E) S’agissant de votre communauté, il se trouve, au-delà de toute espérance naturelle, que certains membres sont prêts à agir bien plus qu’on aurait pu l’espérer. Ils vous demandent, exigent de participer aux actions. Une telle attitude est, à proprement parler, le contraire de la normale.

Pour préciser encore plus clairement ma position, je répète ce que je vous ai déjà dit plusieurs fois. Il est absolument indispensable que vous alliez rendre visite aux membres de votre communauté, chez eux ou, tout au moins, que vous les rencontriez souvent. De ce point de vue, une conversation téléphonique ne suffit pas et encore moins une absence d’échange ou bien un échange qui reste exceptionnel.

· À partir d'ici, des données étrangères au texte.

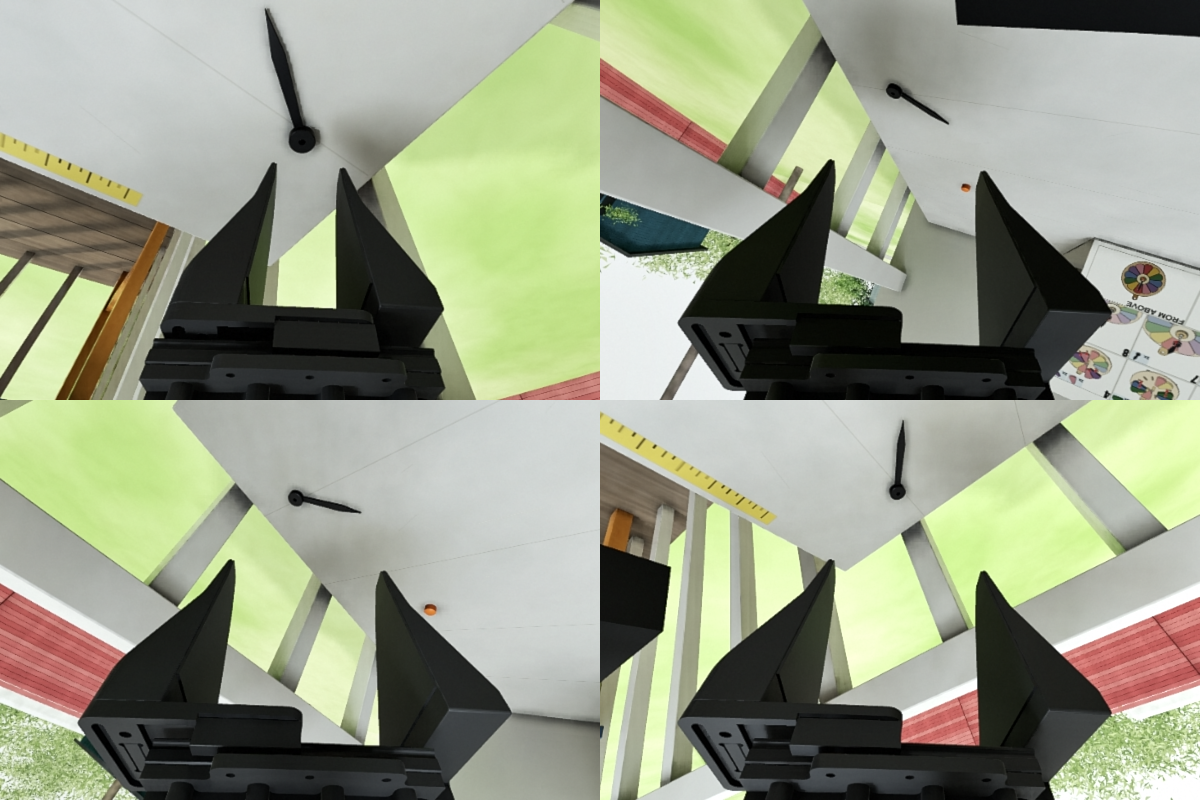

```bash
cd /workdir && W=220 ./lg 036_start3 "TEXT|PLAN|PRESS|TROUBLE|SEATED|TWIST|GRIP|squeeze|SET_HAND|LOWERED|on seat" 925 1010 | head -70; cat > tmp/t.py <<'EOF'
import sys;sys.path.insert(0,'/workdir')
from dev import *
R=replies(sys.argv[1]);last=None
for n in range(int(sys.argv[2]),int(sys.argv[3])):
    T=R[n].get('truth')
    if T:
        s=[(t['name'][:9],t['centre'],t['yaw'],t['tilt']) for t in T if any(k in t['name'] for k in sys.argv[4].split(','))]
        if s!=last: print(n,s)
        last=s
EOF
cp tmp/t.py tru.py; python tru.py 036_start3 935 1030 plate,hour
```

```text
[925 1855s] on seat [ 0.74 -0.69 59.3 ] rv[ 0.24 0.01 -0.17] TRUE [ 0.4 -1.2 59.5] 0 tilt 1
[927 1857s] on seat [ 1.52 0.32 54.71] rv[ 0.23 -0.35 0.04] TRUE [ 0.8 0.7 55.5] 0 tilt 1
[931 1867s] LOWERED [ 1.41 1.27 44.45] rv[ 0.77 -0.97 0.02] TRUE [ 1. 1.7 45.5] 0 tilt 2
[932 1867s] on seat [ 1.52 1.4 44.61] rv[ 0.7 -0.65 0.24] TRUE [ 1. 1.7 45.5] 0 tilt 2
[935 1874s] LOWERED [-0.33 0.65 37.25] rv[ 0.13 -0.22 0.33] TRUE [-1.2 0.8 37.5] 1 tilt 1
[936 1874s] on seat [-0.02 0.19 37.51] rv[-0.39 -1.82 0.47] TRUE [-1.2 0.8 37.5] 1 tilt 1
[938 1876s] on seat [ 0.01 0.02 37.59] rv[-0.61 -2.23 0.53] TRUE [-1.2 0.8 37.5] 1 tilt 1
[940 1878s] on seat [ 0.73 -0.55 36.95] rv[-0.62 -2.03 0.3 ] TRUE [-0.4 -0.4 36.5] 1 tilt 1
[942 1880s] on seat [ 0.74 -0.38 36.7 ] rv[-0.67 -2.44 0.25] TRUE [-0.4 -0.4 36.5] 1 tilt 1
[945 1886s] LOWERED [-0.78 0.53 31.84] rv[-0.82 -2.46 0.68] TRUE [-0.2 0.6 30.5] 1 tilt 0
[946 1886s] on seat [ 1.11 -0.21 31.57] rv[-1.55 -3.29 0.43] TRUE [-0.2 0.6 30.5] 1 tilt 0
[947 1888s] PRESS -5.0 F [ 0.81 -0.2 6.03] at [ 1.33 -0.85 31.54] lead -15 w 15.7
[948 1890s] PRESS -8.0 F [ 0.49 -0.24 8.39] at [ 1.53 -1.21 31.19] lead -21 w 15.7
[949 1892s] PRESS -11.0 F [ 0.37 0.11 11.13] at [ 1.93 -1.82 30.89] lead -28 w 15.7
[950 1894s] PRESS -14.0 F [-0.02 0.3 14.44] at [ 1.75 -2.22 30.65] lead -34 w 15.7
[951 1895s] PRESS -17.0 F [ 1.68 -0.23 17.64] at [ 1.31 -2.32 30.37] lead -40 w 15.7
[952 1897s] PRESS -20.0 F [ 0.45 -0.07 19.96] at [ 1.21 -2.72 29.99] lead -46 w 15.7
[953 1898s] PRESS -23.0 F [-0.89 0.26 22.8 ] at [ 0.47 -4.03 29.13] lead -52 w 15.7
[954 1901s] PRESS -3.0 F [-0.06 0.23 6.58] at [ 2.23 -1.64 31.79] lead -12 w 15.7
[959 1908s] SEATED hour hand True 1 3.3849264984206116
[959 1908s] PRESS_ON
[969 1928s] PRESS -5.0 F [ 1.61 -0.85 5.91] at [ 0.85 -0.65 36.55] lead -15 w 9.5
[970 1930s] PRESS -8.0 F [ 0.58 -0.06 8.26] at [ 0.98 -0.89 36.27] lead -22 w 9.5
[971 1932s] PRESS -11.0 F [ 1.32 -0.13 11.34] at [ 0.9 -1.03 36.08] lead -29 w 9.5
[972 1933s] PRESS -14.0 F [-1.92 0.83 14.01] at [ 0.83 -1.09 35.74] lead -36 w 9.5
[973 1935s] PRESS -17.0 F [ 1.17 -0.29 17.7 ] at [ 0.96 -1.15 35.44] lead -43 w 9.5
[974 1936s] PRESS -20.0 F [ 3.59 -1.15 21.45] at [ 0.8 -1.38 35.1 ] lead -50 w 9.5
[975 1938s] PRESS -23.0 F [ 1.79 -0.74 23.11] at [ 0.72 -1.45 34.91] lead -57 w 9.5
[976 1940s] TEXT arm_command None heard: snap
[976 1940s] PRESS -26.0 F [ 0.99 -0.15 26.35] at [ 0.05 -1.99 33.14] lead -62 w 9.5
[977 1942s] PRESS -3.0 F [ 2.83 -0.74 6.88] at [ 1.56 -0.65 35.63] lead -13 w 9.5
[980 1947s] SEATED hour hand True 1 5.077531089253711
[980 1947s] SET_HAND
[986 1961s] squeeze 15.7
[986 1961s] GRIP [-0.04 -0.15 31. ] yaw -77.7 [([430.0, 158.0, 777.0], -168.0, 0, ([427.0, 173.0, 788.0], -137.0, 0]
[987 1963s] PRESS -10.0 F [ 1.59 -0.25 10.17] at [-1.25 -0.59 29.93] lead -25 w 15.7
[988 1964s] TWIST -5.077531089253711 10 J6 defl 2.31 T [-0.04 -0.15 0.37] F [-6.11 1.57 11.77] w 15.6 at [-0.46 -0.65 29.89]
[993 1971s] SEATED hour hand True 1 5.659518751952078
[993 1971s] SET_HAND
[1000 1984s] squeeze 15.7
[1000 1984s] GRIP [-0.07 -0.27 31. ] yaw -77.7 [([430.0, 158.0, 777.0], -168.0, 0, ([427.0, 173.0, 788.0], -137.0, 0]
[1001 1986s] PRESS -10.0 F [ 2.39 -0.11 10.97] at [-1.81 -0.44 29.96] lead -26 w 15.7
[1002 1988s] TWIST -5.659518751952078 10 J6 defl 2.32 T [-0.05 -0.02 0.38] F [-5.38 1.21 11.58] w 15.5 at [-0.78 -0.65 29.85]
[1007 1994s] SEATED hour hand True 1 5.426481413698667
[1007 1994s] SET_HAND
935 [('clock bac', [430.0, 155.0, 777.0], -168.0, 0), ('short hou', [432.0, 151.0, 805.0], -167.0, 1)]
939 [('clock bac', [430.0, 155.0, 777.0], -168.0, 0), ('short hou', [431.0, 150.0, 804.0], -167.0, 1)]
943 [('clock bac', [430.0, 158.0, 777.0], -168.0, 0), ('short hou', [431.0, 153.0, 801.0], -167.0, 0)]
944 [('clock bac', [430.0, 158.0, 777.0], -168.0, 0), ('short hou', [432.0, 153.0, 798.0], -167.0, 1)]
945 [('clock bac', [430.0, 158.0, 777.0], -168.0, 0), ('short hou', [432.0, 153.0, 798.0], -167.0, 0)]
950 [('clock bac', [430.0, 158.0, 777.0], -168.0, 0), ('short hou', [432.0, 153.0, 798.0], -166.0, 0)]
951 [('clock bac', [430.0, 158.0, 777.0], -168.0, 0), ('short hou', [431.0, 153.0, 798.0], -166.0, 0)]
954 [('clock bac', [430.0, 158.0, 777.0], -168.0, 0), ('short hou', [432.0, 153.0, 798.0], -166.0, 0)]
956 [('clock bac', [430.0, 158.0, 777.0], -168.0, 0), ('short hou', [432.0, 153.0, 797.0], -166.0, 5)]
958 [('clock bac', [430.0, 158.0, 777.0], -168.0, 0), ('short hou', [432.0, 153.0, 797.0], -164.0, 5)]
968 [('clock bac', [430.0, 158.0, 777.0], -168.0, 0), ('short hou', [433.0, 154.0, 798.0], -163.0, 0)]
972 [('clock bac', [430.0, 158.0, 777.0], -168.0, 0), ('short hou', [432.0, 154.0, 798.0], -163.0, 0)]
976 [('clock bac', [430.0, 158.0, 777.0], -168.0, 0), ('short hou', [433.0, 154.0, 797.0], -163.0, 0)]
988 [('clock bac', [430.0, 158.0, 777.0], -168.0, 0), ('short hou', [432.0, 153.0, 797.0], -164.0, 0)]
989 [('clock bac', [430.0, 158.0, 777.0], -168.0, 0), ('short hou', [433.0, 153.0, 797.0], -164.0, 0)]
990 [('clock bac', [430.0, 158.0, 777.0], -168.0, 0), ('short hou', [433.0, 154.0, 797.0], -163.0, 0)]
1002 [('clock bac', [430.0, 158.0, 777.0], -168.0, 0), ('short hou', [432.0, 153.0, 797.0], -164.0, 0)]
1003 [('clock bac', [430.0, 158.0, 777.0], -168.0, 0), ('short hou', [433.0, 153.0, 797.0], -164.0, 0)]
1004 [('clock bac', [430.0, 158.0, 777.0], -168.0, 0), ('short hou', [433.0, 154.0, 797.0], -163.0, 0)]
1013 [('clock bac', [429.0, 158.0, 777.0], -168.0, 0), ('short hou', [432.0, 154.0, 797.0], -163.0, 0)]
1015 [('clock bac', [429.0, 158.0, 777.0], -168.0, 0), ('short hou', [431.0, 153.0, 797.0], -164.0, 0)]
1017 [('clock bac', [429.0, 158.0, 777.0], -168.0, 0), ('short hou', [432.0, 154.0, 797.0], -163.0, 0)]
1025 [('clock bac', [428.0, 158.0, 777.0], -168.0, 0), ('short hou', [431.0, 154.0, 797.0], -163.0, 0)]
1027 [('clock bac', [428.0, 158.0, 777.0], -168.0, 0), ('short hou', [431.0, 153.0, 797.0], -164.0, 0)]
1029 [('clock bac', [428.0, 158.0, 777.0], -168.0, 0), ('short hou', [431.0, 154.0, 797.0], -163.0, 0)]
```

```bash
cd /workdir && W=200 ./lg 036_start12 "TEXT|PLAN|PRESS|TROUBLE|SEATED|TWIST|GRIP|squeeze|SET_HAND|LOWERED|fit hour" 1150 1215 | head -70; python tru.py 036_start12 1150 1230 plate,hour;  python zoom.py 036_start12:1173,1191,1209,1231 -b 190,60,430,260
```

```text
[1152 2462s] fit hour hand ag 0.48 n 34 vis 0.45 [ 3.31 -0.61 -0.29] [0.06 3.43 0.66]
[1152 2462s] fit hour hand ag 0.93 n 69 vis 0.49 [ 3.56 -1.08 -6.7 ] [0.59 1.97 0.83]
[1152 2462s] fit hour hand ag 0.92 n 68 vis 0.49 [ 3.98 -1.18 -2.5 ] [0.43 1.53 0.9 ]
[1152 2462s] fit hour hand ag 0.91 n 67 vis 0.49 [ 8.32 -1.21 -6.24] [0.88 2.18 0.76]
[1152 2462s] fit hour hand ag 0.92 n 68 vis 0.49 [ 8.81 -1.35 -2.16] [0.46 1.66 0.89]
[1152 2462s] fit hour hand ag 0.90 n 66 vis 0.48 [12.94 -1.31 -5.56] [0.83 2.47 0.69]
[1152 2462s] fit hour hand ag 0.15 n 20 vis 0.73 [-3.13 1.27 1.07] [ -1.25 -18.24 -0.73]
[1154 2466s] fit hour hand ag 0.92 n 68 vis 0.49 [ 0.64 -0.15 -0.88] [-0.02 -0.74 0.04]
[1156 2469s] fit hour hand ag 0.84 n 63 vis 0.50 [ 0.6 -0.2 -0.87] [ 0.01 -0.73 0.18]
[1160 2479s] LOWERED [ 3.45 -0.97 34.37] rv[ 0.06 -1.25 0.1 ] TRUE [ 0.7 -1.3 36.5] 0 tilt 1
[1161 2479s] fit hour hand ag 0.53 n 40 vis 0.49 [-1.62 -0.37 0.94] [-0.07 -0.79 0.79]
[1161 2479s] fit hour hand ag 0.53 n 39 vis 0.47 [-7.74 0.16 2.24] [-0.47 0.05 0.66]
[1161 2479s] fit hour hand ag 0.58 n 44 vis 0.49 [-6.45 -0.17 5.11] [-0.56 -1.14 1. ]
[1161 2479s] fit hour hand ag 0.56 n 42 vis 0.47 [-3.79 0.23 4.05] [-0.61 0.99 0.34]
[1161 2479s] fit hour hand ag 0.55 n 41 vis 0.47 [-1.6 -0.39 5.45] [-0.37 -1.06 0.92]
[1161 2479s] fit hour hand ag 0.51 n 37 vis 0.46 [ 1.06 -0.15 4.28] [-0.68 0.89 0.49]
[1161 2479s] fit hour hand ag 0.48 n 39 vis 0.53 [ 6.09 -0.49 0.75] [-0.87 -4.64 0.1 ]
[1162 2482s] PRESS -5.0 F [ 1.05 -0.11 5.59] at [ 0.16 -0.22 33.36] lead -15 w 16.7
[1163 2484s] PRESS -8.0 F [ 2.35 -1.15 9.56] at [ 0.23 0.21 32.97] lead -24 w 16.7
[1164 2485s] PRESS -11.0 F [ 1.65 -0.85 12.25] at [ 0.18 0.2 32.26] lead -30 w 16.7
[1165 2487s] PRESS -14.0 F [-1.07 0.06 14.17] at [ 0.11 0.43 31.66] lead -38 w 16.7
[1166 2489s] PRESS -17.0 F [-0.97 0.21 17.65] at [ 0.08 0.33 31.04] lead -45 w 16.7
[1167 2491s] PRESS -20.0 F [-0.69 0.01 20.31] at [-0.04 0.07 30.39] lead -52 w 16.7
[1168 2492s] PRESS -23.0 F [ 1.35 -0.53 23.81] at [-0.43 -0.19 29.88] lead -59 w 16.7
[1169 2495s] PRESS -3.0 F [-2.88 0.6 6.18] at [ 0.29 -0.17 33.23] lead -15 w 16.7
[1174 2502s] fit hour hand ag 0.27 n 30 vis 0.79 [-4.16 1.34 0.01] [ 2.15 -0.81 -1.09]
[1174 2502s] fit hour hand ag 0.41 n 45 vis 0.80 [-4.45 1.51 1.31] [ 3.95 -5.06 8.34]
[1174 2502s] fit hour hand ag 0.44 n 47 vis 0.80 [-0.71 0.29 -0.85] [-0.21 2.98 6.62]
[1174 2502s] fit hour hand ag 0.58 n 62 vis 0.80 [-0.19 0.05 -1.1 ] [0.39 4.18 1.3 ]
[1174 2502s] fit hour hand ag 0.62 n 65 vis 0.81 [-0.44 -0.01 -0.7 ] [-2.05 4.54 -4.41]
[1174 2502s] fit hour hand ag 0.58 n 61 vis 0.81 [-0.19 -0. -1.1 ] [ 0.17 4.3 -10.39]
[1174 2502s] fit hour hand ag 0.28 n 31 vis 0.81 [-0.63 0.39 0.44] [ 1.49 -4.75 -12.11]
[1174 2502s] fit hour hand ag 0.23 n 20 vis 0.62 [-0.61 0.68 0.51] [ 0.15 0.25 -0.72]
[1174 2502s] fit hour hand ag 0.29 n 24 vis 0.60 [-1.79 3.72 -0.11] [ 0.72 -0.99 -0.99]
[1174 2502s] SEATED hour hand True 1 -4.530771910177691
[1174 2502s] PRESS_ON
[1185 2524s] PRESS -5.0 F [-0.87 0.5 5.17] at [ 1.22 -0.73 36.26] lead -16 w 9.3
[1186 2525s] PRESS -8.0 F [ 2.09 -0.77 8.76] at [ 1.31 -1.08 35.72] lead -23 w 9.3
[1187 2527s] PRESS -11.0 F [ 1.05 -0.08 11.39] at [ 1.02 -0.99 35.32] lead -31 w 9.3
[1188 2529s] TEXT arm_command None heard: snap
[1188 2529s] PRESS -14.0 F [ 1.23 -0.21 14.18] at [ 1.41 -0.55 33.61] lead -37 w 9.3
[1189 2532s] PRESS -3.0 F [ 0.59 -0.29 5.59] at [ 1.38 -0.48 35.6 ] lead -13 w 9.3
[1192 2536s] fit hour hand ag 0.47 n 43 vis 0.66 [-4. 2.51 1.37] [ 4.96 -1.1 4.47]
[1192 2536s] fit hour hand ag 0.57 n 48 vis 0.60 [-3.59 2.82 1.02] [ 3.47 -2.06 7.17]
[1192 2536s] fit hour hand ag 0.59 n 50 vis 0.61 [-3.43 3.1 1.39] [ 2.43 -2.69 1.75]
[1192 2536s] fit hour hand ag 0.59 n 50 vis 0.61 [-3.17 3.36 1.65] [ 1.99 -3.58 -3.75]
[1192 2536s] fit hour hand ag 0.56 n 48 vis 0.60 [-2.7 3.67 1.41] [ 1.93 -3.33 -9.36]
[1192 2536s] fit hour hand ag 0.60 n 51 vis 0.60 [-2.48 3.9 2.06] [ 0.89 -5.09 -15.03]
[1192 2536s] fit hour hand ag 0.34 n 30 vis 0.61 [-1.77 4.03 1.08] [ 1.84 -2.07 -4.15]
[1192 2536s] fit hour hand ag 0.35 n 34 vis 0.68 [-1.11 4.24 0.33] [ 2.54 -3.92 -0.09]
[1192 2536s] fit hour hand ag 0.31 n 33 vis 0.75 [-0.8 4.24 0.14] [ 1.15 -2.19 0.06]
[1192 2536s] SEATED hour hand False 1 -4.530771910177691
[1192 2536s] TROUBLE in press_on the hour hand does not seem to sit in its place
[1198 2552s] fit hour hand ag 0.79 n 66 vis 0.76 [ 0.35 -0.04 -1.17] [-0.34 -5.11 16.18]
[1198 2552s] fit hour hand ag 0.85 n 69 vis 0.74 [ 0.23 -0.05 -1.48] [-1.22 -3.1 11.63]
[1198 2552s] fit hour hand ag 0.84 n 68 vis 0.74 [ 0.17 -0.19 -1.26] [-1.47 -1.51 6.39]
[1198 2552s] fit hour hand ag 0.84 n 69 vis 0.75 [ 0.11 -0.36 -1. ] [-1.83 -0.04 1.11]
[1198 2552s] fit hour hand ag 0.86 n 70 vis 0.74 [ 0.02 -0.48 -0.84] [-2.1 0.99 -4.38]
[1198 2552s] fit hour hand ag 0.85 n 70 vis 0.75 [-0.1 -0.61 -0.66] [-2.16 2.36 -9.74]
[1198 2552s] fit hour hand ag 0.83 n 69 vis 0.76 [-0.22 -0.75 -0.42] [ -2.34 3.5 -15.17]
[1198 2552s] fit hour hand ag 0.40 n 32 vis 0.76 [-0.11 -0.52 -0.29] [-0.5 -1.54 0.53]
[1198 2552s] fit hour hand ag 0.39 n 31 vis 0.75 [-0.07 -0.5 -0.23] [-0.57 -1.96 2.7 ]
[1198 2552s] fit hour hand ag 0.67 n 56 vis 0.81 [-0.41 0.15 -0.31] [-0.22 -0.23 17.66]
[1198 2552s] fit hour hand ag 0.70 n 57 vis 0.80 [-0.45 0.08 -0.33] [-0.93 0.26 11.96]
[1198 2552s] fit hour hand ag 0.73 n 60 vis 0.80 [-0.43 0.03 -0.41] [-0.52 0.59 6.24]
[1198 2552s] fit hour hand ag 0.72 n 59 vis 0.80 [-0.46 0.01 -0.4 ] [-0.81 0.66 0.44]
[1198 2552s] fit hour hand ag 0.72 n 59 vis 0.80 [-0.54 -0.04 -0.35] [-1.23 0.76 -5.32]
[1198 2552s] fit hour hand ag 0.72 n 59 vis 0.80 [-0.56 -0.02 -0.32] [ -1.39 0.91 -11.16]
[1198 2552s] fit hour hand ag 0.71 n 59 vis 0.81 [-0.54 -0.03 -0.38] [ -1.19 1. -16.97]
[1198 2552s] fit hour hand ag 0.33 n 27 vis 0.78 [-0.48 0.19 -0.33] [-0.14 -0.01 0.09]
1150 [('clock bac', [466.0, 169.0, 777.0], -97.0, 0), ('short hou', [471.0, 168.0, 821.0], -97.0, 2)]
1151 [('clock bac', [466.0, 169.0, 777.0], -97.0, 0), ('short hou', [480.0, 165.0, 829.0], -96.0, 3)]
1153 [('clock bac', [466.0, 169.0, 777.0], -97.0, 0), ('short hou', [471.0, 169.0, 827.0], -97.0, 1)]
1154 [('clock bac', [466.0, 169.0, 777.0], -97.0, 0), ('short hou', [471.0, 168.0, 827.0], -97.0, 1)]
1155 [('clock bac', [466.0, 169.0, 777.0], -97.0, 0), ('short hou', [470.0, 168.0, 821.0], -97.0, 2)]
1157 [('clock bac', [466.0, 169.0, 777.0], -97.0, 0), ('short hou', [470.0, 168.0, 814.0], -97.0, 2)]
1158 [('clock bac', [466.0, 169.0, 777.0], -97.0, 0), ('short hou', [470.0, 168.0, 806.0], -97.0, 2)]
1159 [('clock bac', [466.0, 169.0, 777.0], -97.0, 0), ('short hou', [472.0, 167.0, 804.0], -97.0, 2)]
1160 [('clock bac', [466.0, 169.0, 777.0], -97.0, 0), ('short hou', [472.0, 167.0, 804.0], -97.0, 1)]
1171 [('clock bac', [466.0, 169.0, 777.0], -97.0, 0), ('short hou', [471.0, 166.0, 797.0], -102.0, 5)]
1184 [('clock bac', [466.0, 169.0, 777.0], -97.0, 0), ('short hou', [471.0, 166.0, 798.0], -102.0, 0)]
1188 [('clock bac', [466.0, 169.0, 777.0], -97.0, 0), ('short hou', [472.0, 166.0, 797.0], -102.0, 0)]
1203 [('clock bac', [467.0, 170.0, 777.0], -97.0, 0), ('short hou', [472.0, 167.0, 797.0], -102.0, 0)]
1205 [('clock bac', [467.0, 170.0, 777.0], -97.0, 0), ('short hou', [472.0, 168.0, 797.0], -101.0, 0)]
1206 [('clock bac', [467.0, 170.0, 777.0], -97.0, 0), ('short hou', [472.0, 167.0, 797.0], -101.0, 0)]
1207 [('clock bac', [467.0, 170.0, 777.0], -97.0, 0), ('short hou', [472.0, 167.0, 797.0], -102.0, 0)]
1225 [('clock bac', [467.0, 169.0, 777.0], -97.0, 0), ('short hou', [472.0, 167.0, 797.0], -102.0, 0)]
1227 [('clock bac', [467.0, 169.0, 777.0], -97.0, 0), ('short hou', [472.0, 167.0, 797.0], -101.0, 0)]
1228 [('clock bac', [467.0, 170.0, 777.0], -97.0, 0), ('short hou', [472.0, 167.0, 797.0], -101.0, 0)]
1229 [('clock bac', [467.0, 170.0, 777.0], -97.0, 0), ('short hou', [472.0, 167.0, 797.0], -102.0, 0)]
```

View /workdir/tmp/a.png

Bien évidemment, la définition du Rav en tant que travailleur social(3), qui a été adoptée aux Etats-Unis, ne me convient pas du tout. Pour autant, vous ne pouvez attendre, pour renforcer et développer votre synagogue, que cette définition évolue, dans ce pays.

Il est donc indispensable que vous rendiez visite aux voisins de la synagogue, que vous les rencontriez, que vous leur demandiez de venir prendre part aux cours, à la synagogue. Mais, dans quel cas cette démarche, de votre part, sera-t-elle fructueuse ? Lorsque vous comprendrez que c’est là votre véritable bien, encore plus que celui des membres de la communauté.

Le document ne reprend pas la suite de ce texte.